Bugün toplumun her kesiminde aynı endişe dile getiriliyor: Sosyal medya ve dijital platformlar, özellikle gençlerimizi ve çocuklarımızı hızla etkisi altına alıyor. TikTok, Instagram, Netflix gibi platformlar, artık yalnızca eğlence araçları değil; yanlış yönlendirme, bağımlılık ve şiddet içerikli mesajlarla adeta birer “teknolojik uyuşturucu” haline gelmiş durumda.
16 yaş altına sosyal medya yasağı getirilmesi gerektiği fikri tartışılmalı, çünkü geleceğimizi emanet edeceğimiz gençlerimiz bu ortamların kurbanı oluyor. Peki, bu konuda neden hâlâ ciddi bir önlem alınmıyor?

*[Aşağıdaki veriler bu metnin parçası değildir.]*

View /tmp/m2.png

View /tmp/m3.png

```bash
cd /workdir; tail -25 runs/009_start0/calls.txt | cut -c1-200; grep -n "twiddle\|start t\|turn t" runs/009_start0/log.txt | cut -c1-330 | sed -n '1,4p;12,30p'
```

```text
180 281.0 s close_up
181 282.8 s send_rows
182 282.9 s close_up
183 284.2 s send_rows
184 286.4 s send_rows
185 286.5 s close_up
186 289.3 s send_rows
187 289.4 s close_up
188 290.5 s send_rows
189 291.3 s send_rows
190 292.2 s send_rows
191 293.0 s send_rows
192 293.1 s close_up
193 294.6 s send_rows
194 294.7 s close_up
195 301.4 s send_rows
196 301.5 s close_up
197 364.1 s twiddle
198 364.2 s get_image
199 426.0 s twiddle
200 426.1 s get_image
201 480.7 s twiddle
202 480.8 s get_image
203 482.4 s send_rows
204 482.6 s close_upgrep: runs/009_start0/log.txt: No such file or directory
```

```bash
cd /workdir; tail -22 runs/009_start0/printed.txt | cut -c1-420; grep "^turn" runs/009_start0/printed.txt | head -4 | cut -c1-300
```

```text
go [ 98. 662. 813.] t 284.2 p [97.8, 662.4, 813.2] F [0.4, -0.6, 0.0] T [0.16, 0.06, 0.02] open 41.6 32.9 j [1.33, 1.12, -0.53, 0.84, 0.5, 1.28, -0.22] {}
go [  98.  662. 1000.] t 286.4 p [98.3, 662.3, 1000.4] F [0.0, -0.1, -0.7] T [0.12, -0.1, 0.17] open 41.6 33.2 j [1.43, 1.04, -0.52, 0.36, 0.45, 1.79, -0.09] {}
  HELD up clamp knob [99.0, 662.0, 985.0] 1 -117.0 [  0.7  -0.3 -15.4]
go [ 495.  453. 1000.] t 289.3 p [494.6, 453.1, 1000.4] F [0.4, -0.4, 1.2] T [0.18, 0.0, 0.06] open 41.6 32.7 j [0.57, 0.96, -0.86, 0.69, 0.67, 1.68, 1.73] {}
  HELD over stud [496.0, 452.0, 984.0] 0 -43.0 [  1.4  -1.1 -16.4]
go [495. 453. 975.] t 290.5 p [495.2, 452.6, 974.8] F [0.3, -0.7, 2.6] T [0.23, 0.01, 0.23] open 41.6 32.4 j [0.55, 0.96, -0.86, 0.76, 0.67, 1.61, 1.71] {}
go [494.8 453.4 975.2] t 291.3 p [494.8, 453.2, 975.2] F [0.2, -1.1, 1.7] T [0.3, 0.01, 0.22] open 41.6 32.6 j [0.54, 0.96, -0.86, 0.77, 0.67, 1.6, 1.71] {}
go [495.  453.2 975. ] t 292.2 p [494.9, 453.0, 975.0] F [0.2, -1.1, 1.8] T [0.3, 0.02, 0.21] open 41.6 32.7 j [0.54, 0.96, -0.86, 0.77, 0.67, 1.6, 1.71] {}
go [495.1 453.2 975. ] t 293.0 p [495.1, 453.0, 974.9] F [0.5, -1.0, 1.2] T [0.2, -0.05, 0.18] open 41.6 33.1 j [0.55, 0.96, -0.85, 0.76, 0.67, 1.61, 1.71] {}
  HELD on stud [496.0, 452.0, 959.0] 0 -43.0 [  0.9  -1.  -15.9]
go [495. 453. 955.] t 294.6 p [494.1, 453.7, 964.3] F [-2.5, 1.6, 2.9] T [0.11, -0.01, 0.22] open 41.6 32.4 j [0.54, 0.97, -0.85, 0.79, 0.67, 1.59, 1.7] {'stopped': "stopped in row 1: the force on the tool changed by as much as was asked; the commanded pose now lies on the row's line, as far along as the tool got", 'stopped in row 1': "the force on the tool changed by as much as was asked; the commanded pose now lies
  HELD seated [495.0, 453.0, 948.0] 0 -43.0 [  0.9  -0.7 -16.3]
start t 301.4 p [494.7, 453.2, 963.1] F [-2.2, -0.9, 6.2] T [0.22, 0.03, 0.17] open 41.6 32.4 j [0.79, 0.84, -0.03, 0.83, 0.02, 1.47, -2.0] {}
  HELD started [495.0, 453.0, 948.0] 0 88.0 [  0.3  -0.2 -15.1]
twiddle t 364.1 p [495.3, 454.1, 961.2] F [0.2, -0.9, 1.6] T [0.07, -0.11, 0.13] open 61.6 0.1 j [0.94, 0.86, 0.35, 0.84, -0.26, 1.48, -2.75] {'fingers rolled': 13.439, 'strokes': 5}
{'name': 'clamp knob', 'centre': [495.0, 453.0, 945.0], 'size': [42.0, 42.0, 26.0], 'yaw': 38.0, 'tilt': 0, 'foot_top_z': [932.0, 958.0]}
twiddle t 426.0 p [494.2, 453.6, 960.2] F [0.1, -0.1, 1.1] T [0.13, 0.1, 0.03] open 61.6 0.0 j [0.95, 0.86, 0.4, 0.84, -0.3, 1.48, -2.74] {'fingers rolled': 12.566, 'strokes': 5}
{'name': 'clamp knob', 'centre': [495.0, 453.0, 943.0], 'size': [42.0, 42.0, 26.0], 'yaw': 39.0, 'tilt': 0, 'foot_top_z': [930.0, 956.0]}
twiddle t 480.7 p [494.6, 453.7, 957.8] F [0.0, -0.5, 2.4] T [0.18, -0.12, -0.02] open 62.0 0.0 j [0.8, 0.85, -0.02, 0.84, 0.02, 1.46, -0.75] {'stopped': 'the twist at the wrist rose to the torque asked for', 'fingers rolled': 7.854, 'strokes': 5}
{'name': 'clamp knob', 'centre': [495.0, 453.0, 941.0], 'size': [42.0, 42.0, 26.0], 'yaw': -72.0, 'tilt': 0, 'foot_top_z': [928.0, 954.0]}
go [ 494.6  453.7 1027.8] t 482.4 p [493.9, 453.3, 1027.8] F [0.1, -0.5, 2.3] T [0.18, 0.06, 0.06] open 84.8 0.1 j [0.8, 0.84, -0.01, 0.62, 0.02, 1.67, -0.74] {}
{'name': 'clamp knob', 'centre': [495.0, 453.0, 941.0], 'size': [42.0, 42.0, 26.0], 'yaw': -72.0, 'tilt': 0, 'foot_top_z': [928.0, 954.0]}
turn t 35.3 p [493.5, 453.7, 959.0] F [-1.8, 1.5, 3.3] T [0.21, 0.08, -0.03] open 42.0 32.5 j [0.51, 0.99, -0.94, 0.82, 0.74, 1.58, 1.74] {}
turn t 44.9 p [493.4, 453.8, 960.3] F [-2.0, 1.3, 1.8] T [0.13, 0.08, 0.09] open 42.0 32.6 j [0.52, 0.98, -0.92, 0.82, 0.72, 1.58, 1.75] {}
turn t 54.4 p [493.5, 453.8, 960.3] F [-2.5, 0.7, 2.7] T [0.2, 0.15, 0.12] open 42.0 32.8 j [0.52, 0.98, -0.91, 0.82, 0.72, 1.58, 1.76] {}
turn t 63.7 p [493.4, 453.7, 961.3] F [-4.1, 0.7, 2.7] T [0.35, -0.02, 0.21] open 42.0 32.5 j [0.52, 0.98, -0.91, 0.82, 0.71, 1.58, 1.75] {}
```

Sosyal medyanın görünen ve görünmeyen tehlikeleri
Sosyal medya, kontrolsüz bir güçle büyüyerek çocukların ruhsal ve fiziksel gelişimlerini tehdit ediyor. Şiddet içerikleri, zararlı akımlar, siber zorbalık ve yanlış rol modeller, genç bireyleri şiddete, yalnızlığa ve çaresizliğe itiyor.
TikTok gibi platformlarda çocukların zararlı akımlara katıldığı, kendini tehlikeye attığı ve hatta hayatını kaybettiği örnekler artık ne yazık ki sıradan bir durum haline geldi. Netflix gibi platformlar ise her yaştan kullanıcıya hitap ederken, çocukların yaşına uygun olmayan içerikleri kolayca erişilebilir kılıyor. Çocuklar bu içeriklerle büyürken şiddeti normalleştiriyor, sağlıksız ilişki modellerini benimsiyor ve bağımlılığa sürükleniyor.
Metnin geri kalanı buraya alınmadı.